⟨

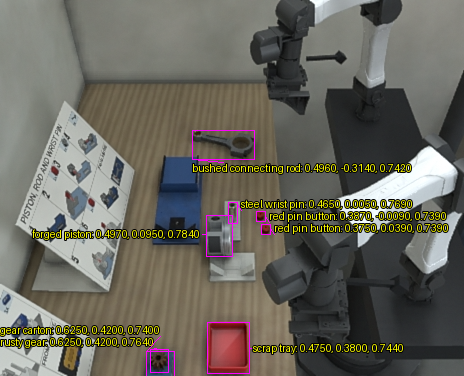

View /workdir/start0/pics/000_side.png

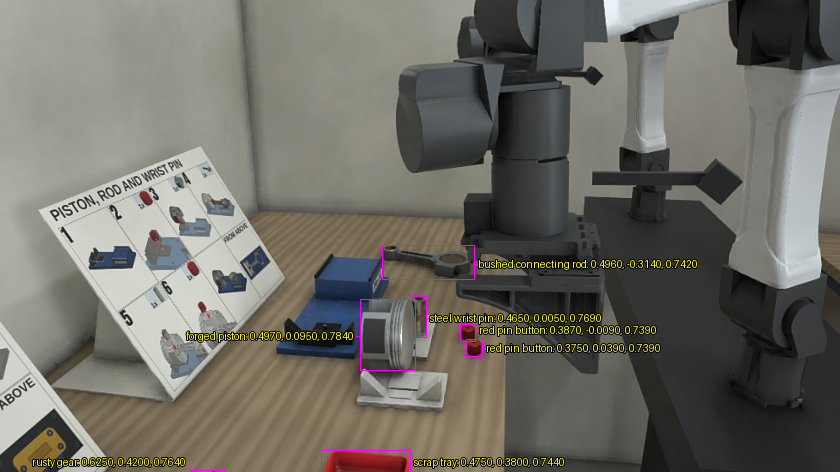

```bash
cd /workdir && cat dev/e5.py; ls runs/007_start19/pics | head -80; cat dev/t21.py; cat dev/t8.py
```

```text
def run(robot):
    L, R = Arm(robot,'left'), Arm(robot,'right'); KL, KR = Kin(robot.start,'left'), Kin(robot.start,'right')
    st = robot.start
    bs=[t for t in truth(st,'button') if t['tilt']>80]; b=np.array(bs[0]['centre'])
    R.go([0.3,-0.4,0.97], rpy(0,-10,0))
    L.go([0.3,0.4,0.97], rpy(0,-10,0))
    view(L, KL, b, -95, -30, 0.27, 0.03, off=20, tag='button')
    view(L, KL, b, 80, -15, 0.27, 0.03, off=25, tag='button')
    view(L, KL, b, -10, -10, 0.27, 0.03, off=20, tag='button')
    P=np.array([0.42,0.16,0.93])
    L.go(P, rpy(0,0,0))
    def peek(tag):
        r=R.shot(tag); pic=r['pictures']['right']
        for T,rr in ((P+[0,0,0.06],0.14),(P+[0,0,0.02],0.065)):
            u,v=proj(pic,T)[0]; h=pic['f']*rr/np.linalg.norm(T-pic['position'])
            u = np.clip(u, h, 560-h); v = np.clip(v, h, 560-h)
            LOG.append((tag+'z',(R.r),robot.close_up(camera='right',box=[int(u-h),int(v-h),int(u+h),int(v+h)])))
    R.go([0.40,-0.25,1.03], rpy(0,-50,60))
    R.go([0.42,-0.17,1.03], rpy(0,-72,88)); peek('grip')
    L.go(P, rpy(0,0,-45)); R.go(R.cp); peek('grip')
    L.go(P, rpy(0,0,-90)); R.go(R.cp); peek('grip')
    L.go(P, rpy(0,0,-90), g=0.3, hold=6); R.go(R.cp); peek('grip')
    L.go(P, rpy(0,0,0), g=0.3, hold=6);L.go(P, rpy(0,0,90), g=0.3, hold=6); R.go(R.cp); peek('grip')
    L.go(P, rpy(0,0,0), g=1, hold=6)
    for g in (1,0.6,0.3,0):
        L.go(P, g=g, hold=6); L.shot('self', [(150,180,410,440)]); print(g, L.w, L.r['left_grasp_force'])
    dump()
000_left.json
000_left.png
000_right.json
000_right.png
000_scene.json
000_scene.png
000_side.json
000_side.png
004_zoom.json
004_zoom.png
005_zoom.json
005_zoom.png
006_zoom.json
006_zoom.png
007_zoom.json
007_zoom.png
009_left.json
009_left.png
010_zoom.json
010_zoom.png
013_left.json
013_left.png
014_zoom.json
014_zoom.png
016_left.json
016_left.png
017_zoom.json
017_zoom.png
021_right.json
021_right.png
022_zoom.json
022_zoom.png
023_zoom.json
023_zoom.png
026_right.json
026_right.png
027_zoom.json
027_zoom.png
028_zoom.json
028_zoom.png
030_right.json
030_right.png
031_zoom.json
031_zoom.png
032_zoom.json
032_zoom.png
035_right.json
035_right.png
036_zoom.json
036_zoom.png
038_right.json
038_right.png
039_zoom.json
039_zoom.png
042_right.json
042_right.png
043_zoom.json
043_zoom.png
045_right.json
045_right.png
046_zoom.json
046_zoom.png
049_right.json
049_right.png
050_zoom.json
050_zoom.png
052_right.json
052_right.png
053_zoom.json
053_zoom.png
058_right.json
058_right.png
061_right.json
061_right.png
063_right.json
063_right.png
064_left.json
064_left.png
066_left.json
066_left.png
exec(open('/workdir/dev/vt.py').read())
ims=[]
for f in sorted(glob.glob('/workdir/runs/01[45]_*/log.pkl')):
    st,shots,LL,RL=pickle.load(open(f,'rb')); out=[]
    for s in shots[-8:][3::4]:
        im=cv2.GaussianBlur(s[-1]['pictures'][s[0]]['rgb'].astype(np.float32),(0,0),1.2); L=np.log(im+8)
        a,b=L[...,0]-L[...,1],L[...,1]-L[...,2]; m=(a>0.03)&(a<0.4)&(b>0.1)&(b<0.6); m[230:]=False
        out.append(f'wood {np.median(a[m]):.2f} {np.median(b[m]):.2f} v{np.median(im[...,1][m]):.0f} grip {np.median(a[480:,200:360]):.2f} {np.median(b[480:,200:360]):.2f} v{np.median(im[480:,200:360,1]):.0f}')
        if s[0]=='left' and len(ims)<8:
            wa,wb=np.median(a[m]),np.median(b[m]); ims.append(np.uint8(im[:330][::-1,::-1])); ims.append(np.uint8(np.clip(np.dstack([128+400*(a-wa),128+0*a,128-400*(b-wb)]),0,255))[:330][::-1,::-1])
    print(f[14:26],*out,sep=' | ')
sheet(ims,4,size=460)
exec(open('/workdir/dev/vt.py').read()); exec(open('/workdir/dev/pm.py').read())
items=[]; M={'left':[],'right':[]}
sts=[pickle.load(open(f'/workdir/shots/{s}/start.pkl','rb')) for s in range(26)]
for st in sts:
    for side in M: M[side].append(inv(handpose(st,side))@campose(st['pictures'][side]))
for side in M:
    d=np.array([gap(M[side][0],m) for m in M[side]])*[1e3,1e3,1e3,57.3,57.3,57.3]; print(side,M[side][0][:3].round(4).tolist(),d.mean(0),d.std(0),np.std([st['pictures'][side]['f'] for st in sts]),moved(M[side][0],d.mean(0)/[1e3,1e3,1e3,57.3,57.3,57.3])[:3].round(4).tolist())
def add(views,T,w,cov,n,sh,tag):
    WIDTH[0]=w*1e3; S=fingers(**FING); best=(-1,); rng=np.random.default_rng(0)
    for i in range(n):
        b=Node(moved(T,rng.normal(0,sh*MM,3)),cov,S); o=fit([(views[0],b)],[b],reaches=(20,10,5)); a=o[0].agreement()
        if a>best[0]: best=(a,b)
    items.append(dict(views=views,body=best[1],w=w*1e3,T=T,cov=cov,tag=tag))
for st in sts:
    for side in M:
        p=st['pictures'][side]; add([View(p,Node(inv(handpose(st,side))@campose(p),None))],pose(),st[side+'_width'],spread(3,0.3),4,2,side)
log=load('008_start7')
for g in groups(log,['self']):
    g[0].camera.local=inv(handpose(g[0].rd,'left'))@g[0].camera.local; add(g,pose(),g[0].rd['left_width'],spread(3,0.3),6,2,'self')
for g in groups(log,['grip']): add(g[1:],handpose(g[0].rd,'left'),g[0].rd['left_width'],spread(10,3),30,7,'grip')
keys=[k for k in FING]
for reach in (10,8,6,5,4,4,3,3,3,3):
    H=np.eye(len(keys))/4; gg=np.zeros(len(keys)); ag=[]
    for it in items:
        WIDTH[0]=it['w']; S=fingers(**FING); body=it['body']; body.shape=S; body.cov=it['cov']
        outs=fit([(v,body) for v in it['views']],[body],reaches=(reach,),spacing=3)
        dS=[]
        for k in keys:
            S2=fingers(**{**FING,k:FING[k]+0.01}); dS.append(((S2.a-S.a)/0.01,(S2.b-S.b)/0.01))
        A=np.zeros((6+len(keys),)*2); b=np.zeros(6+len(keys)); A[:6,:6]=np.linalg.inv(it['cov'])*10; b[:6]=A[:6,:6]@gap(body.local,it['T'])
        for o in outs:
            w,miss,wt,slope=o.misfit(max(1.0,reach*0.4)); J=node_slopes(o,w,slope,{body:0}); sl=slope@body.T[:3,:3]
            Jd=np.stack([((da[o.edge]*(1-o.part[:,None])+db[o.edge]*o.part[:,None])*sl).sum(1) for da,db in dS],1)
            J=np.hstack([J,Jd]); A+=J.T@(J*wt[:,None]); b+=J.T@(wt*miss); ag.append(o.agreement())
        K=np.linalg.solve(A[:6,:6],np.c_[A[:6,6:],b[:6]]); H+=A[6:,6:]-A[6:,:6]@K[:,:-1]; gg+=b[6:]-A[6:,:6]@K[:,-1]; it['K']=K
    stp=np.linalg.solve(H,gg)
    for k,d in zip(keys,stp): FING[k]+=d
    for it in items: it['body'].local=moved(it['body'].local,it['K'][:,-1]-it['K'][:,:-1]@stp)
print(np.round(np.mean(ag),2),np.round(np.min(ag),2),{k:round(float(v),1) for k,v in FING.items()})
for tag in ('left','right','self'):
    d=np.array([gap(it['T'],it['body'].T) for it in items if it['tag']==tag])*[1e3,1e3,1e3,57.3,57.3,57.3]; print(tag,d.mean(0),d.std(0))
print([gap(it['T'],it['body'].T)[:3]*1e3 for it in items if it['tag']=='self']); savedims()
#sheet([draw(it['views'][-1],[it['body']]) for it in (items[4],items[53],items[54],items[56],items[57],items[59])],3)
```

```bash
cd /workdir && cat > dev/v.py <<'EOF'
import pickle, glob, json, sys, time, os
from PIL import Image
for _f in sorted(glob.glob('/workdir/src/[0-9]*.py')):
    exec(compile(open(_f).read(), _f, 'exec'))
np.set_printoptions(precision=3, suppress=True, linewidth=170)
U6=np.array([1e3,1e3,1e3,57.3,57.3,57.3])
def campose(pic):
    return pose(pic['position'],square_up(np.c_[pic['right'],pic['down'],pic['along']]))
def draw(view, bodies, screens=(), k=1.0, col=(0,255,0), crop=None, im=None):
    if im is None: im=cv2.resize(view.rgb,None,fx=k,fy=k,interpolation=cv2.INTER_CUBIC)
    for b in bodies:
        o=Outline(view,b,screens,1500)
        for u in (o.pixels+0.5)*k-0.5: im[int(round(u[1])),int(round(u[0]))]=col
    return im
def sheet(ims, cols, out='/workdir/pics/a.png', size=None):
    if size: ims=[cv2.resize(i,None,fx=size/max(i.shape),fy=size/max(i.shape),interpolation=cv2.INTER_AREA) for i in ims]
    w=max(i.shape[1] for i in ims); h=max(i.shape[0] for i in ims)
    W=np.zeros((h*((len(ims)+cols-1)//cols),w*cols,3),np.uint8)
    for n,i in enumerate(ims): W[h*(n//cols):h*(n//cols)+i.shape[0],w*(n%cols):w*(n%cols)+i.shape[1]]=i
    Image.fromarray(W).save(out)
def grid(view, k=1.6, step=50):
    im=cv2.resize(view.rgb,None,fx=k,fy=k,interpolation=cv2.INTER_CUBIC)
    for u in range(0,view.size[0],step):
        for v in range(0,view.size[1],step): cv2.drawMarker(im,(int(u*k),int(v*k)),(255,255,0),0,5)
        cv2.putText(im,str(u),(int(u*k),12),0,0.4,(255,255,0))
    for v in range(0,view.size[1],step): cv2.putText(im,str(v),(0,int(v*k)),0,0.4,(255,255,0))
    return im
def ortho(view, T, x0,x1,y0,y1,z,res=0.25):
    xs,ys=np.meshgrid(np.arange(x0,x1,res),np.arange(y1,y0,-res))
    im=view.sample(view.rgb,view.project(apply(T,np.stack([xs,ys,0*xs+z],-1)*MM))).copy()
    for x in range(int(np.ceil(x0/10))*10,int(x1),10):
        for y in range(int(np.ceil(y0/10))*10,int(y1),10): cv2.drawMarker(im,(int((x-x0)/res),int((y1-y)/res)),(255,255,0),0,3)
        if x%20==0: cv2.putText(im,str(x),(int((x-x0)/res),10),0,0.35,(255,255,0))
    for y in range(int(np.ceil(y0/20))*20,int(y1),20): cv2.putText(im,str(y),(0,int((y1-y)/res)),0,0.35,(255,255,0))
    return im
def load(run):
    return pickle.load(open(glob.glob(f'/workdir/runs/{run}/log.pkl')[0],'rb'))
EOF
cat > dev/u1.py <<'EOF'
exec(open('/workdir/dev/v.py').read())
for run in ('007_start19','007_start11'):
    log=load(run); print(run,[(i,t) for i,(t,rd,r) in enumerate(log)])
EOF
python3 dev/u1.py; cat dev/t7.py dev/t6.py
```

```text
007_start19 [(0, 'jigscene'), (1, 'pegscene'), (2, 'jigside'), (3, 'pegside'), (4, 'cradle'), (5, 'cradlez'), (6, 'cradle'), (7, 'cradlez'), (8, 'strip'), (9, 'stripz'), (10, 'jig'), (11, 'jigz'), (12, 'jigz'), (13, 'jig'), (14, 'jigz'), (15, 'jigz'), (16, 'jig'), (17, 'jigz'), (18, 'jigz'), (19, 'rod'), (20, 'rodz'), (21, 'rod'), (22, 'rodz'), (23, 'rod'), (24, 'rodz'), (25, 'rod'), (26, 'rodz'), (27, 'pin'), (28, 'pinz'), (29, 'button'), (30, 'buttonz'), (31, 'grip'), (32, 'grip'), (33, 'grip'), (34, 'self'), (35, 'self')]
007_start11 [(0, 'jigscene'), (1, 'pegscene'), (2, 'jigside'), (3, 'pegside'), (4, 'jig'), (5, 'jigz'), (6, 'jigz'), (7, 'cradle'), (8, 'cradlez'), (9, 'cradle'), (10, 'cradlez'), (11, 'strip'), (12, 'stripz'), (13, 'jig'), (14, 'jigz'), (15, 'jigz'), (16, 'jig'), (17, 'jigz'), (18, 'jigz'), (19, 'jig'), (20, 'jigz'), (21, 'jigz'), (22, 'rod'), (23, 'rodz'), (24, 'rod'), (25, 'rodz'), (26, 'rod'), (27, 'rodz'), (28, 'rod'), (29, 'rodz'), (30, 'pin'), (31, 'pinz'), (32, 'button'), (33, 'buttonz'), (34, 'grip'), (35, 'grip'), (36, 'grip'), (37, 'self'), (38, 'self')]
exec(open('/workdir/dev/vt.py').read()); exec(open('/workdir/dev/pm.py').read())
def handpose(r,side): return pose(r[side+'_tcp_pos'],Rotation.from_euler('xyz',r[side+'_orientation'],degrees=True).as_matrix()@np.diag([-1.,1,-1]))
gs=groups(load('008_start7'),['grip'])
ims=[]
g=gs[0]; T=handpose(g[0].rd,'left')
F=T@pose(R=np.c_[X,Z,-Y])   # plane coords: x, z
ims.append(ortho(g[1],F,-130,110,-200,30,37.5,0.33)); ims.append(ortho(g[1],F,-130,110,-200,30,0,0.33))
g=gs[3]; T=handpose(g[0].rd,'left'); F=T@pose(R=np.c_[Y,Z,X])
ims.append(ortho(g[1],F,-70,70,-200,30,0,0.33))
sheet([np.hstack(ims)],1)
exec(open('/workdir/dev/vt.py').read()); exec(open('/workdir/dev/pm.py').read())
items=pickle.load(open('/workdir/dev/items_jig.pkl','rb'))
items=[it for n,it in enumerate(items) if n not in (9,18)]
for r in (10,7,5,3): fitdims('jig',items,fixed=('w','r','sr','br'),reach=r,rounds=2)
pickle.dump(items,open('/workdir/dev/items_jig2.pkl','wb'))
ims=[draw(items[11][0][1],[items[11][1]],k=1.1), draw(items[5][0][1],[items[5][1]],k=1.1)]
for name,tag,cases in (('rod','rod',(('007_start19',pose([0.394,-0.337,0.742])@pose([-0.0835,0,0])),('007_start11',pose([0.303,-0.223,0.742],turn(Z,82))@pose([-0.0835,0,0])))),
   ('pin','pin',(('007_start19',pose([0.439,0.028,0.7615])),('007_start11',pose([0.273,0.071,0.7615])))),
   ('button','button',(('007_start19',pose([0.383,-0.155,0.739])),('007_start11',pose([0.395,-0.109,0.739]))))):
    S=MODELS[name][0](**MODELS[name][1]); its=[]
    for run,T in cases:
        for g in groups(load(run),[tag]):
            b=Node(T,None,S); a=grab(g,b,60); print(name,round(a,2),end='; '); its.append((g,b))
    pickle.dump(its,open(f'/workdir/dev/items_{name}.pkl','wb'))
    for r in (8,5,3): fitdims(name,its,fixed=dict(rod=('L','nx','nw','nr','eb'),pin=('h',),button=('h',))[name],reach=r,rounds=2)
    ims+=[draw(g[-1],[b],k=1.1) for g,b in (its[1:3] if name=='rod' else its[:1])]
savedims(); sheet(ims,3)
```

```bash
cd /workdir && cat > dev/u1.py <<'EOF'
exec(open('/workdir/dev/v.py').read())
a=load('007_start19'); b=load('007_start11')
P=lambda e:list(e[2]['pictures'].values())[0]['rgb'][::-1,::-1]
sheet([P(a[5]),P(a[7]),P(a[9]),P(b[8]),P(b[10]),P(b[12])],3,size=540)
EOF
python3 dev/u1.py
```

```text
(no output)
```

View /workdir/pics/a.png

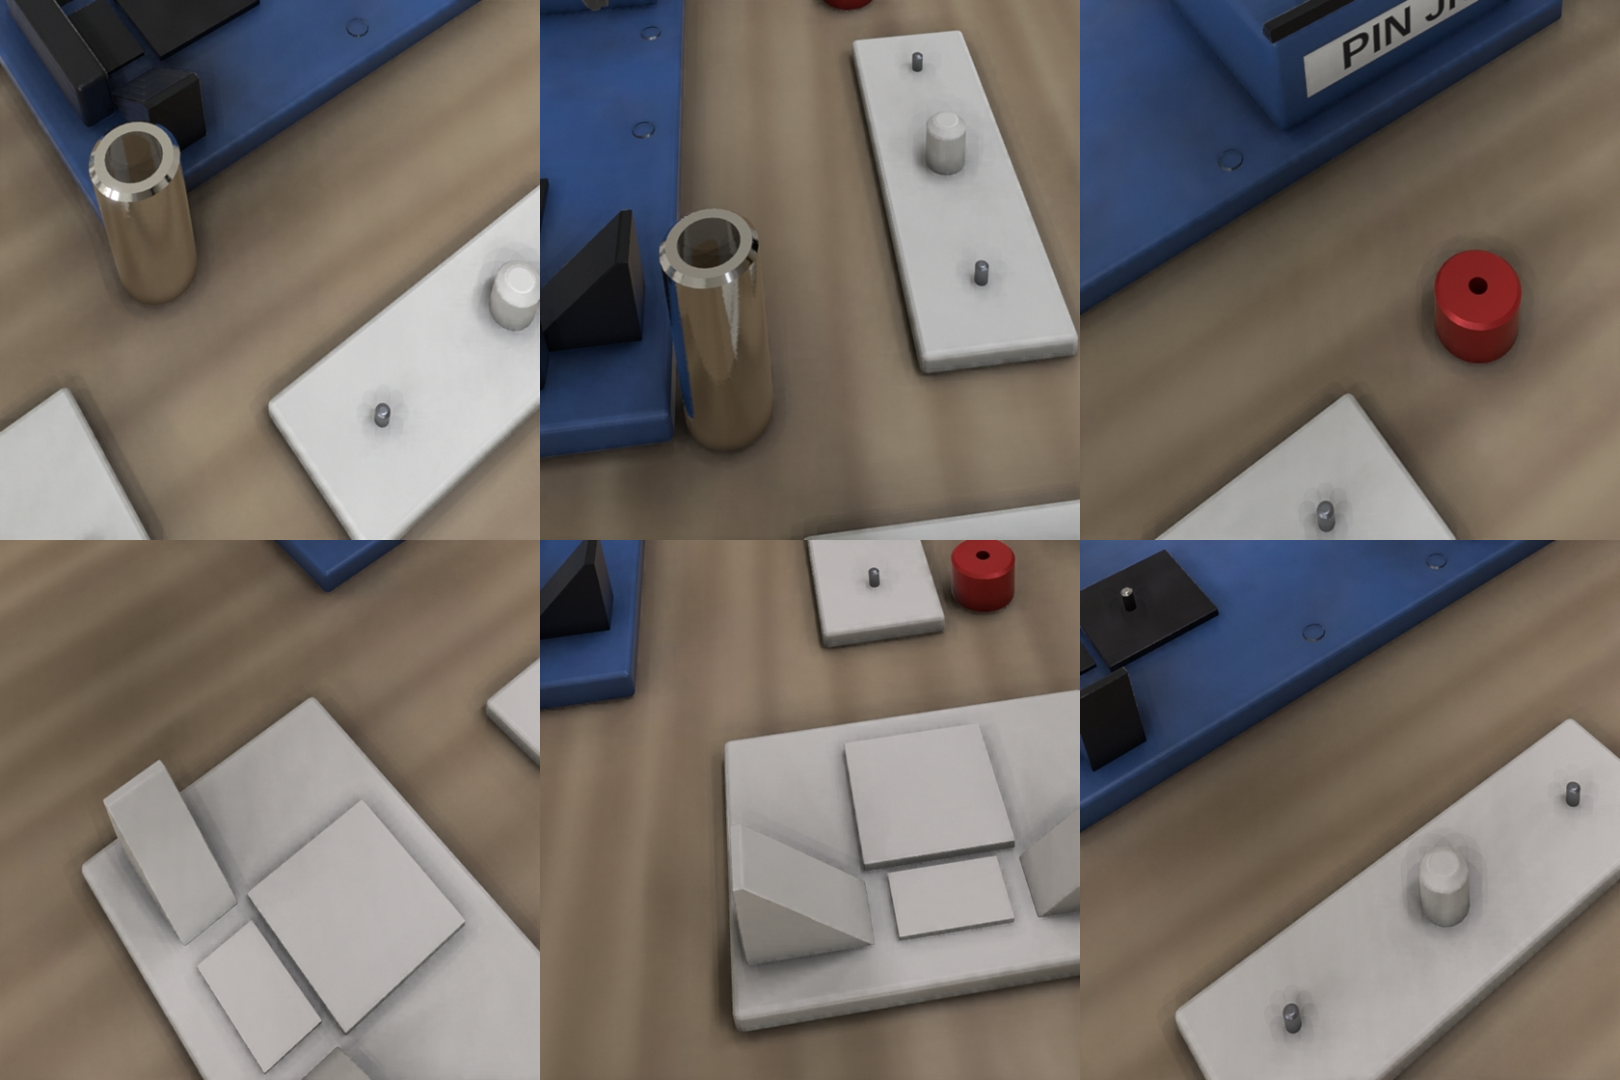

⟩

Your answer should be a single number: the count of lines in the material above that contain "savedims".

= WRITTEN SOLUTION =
2